Description #
AWK is a text-processing and pattern-matching language used in Unix-based systems to extract and manipulate structured data from files or streams.
History #
AWK was created in 1977 at Bell Labs by Alfred Aho, Peter Weinberger, and Brian Kernighan (the name “AWK” is an acronym of their surnames).
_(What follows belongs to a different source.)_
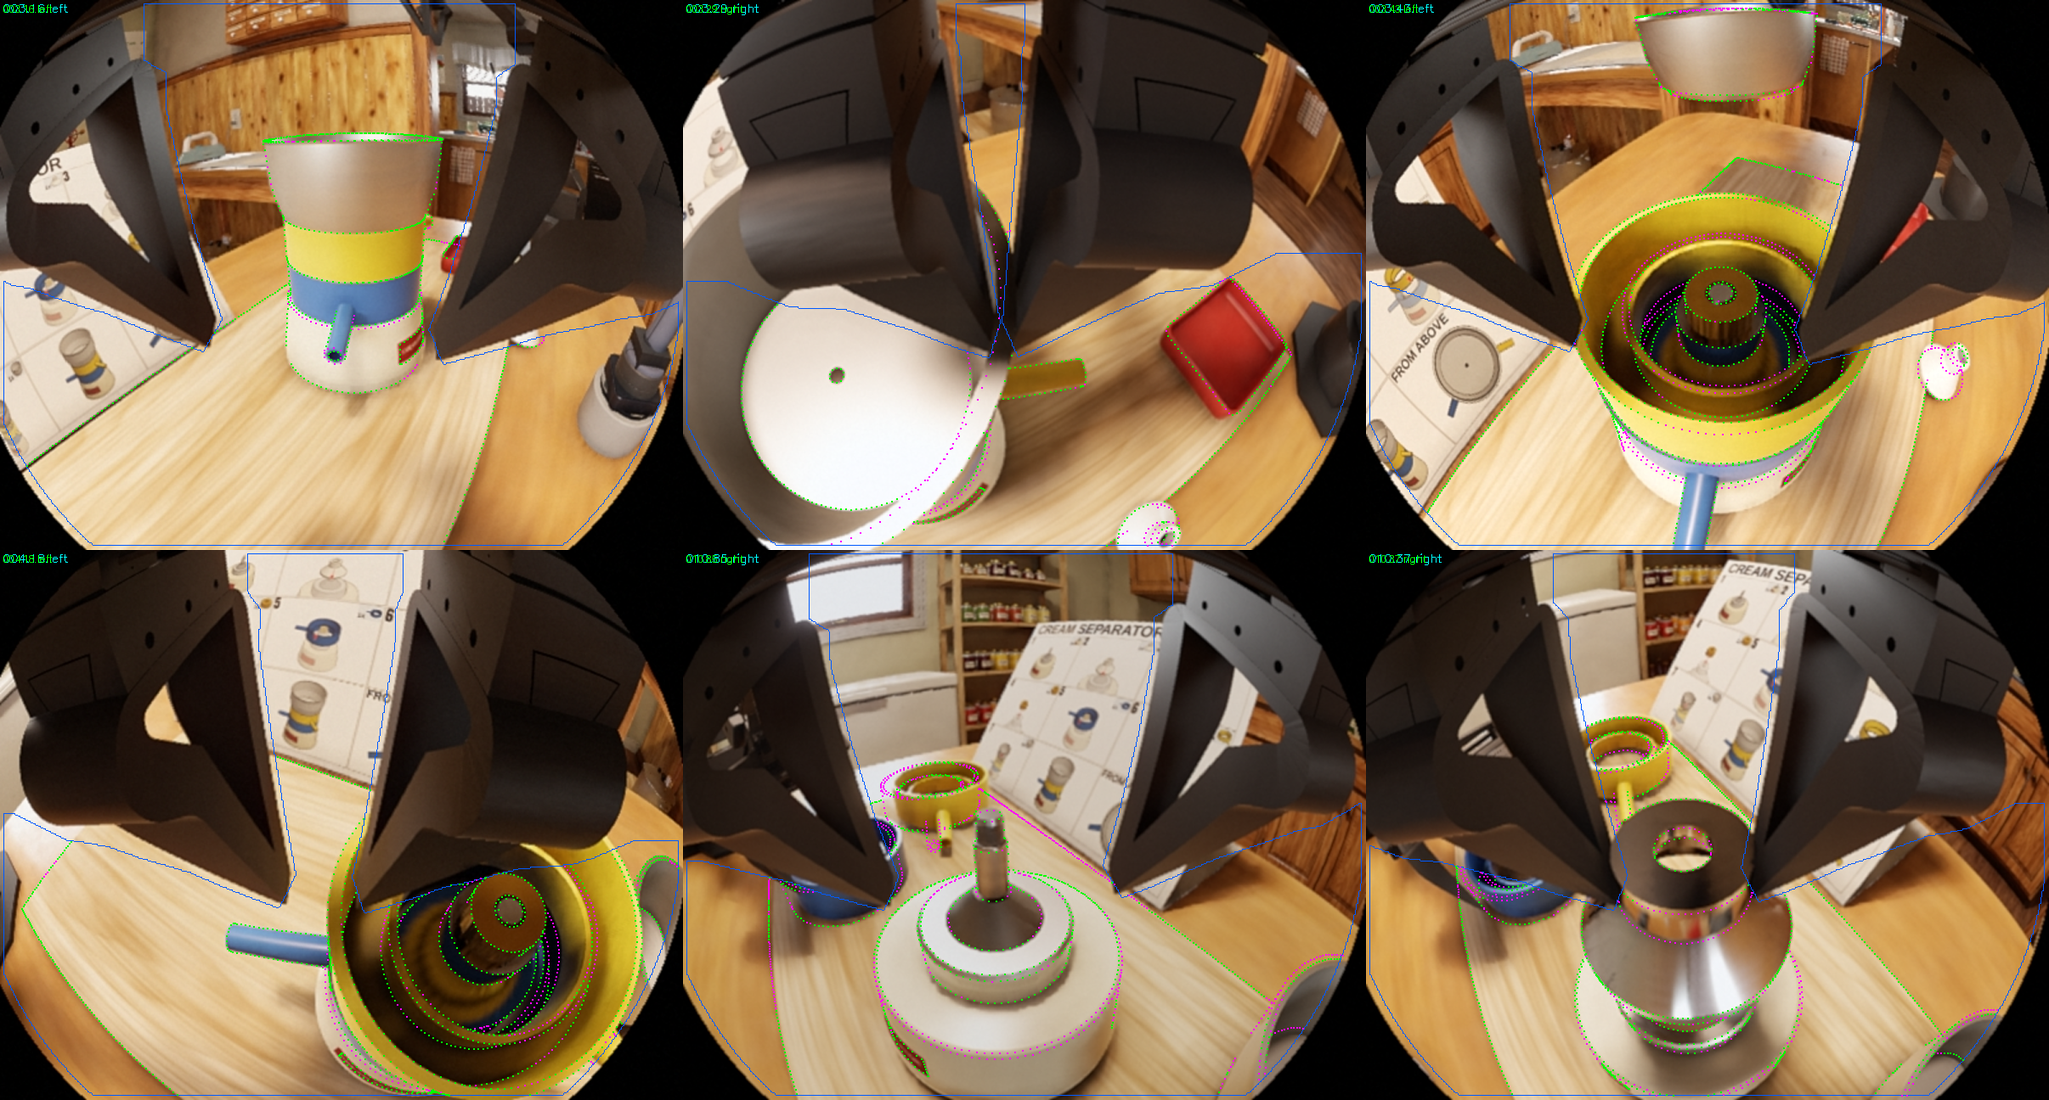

It was designed as a powerful one-liner language for pattern-action statements and became a core utility in Unix toolchains.
Hello World Code #
BEGIN { print "Hello, World!" }
How to Run #
Option 1: Online
https://awk.js.org/
Option 2: Local
AWK is pre-installed on most Unix/Linux/macOS systems.
To run:
awk 'BEGIN { print "Hello, World!" }'
Or save in a file:
awk -f hello.awk
Key Concepts #
- Pattern-action language for text processing
- Line-by-line input scanning
- Interpreted, with single-pass execution
- Uses associative arrays and built-in variables
- Automatically splits input into fields
- Regular expression support
- Frequently used in shell scripts and pipelines
- Includes
gawk
(GNU AWK) for extended features - Loosely typed and highly concise
- Functional and declarative programming styles supported
Try It Online #
Fun Facts #
- AWK laid the foundation for languages like Perl.
- Often used in combination with grep, sed, and bash for data wrangling.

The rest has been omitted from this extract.